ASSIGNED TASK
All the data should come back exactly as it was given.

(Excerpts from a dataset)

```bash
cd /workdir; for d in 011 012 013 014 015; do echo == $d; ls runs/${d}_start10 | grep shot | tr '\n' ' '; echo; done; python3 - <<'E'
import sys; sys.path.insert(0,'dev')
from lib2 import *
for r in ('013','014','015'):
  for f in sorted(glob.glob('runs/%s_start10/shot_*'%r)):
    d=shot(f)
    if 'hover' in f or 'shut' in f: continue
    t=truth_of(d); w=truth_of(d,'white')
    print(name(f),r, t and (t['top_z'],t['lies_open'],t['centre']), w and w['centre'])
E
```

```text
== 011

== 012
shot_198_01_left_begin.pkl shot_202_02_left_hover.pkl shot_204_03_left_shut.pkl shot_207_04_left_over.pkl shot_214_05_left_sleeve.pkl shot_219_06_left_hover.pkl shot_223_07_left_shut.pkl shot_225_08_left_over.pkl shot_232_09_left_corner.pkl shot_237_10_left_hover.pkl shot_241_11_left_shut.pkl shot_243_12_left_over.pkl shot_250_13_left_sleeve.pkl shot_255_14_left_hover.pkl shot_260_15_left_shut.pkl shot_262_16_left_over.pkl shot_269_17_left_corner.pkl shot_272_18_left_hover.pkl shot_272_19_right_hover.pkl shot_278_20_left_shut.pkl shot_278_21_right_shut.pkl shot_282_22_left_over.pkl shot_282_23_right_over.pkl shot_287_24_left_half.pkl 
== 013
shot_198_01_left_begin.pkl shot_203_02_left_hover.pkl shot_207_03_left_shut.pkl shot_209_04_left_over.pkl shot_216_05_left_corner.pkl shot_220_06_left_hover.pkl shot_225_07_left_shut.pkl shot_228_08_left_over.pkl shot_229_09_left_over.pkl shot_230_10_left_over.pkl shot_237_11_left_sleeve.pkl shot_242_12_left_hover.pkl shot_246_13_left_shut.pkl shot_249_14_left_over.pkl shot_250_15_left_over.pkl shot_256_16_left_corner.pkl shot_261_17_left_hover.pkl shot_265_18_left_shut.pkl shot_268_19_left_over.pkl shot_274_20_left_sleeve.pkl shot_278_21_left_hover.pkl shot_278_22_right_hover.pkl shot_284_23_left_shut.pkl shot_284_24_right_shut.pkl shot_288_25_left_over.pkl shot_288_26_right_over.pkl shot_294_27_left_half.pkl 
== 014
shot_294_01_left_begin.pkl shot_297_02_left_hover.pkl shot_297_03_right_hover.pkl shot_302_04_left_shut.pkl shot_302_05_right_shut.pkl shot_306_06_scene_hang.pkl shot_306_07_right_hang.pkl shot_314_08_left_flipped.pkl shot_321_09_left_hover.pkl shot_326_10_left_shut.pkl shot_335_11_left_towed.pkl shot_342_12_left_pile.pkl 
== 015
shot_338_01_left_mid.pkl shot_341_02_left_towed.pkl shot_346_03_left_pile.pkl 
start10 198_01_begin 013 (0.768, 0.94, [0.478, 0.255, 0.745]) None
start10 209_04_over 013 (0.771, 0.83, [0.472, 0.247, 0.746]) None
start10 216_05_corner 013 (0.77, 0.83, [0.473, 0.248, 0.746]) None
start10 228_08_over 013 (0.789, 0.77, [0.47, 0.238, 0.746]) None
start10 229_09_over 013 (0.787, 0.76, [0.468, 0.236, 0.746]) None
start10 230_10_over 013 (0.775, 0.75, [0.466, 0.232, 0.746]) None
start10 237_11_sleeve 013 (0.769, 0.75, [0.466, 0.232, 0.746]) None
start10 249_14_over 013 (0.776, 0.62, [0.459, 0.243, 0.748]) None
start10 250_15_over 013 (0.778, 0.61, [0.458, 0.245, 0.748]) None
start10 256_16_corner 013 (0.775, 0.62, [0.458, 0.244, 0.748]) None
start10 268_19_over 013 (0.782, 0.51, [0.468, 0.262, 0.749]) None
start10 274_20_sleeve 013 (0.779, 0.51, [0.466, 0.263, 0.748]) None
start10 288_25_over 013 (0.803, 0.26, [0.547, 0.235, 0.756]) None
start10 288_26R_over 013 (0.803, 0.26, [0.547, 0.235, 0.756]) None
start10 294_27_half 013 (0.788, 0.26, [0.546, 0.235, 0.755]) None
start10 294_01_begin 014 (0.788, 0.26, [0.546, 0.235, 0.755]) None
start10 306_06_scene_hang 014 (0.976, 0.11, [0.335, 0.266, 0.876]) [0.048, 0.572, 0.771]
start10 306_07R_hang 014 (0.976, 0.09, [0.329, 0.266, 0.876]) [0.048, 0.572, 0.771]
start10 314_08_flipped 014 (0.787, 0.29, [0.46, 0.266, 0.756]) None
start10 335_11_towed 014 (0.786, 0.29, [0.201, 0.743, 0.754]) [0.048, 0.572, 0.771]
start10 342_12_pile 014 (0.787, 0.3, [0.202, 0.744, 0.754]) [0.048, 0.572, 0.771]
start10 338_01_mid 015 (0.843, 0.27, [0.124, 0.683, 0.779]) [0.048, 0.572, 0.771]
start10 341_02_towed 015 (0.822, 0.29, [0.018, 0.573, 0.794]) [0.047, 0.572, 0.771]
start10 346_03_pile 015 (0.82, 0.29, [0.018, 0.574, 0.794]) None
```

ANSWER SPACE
```bash
cd /workdir; for d in 011 012 013 014 015; do echo == $d; ls runs/${d}_start10 | grep shot | tr '\n' ' '; echo; done; python3 - <<'E'
import sys; sys.path.insert(0,'dev')
from lib2 import *
for r in ('013','014','015'):
  for f in sorted(glob.glob('runs/%s_start10/shot_*'%r)):
    d=shot(f)
    if 'hover' in f or 'shut' in f: continue
    t=truth_of(d); w=truth_of(d,'white')
    print(name(f),r, t and (t['top_z'],t['lies_open'],t['centre']), w and w['centre'])
E
```

```text
== 011

== 012
shot_198_01_left_begin.pkl shot_202_02_left_hover.pkl shot_204_03_left_shut.pkl shot_207_04_left_over.pkl shot_214_05_left_sleeve.pkl shot_219_06_left_hover.pkl shot_223_07_left_shut.pkl shot_225_08_left_over.pkl shot_232_09_left_corner.pkl shot_237_10_left_hover.pkl shot_241_11_left_shut.pkl shot_243_12_left_over.pkl shot_250_13_left_sleeve.pkl shot_255_14_left_hover.pkl shot_260_15_left_shut.pkl shot_262_16_left_over.pkl shot_269_17_left_corner.pkl shot_272_18_left_hover.pkl shot_272_19_right_hover.pkl shot_278_20_left_shut.pkl shot_278_21_right_shut.pkl shot_282_22_left_over.pkl shot_282_23_right_over.pkl shot_287_24_left_half.pkl 
== 013
shot_198_01_left_begin.pkl shot_203_02_left_hover.pkl shot_207_03_left_shut.pkl shot_209_04_left_over.pkl shot_216_05_left_corner.pkl shot_220_06_left_hover.pkl shot_225_07_left_shut.pkl shot_228_08_left_over.pkl shot_229_09_left_over.pkl shot_230_10_left_over.pkl shot_237_11_left_sleeve.pkl shot_242_12_left_hover.pkl shot_246_13_left_shut.pkl shot_249_14_left_over.pkl shot_250_15_left_over.pkl shot_256_16_left_corner.pkl shot_261_17_left_hover.pkl shot_265_18_left_shut.pkl shot_268_19_left_over.pkl shot_274_20_left_sleeve.pkl shot_278_21_left_hover.pkl shot_278_22_right_hover.pkl shot_284_23_left_shut.pkl shot_284_24_right_shut.pkl shot_288_25_left_over.pkl shot_288_26_right_over.pkl shot_294_27_left_half.pkl 
== 014
shot_294_01_left_begin.pkl shot_297_02_left_hover.pkl shot_297_03_right_hover.pkl shot_302_04_left_shut.pkl shot_302_05_right_shut.pkl shot_306_06_scene_hang.pkl shot_306_07_right_hang.pkl shot_314_08_left_flipped.pkl shot_321_09_left_hover.pkl shot_326_10_left_shut.pkl shot_335_11_left_towed.pkl shot_342_12_left_pile.pkl 
== 015
shot_338_01_left_mid.pkl shot_341_02_left_towed.pkl shot_346_03_left_pile.pkl 
start10 198_01_begin 013 (0.768, 0.94, [0.478, 0.255, 0.745]) None
start10 209_04_over 013 (0.771, 0.83, [0.472, 0.247, 0.746]) None
start10 216_05_corner 013 (0.77, 0.83, [0.473, 0.248, 0.746]) None
start10 228_08_over 013 (0.789, 0.77, [0.47, 0.238, 0.746]) None
start10 229_09_over 013 (0.787, 0.76, [0.468, 0.236, 0.746]) None
start10 230_10_over 013 (0.775, 0.75, [0.466, 0.232, 0.746]) None
start10 237_11_sleeve 013 (0.769, 0.75, [0.466, 0.232, 0.746]) None
start10 249_14_over 013 (0.776, 0.62, [0.459, 0.243, 0.748]) None
start10 250_15_over 013 (0.778, 0.61, [0.458, 0.245, 0.748]) None
start10 256_16_corner 013 (0.775, 0.62, [0.458, 0.244, 0.748]) None
start10 268_19_over 013 (0.782, 0.51, [0.468, 0.262, 0.749]) None
start10 274_20_sleeve 013 (0.779, 0.51, [0.466, 0.263, 0.748]) None
start10 288_25_over 013 (0.803, 0.26, [0.547, 0.235, 0.756]) None
start10 288_26R_over 013 (0.803, 0.26, [0.547, 0.235, 0.756]) None
start10 294_27_half 013 (0.788, 0.26, [0.546, 0.235, 0.755]) None
start10 294_01_begin 014 (0.788, 0.26, [0.546, 0.235, 0.755]) None
start10 306_06_scene_hang 014 (0.976, 0.11, [0.335, 0.266, 0.876]) [0.048, 0.572, 0.771]
start10 306_07R_hang 014 (0.976, 0.09, [0.329, 0.266, 0.876]) [0.048, 0.572, 0.771]
start10 314_08_flipped 014 (0.787, 0.29, [0.46, 0.266, 0.756]) None
start10 335_11_towed 014 (0.786, 0.29, [0.201, 0.743, 0.754]) [0.048, 0.572, 0.771]
start10 342_12_pile 014 (0.787, 0.3, [0.202, 0.744, 0.754]) [0.048, 0.572, 0.771]
start10 338_01_mid 015 (0.843, 0.27, [0.124, 0.683, 0.779]) [0.048, 0.572, 0.771]
start10 341_02_towed 015 (0.822, 0.29, [0.018, 0.573, 0.794]) [0.047, 0.572, 0.771]
start10 346_03_pile 015 (0.82, 0.29, [0.018, 0.574, 0.794]) None
```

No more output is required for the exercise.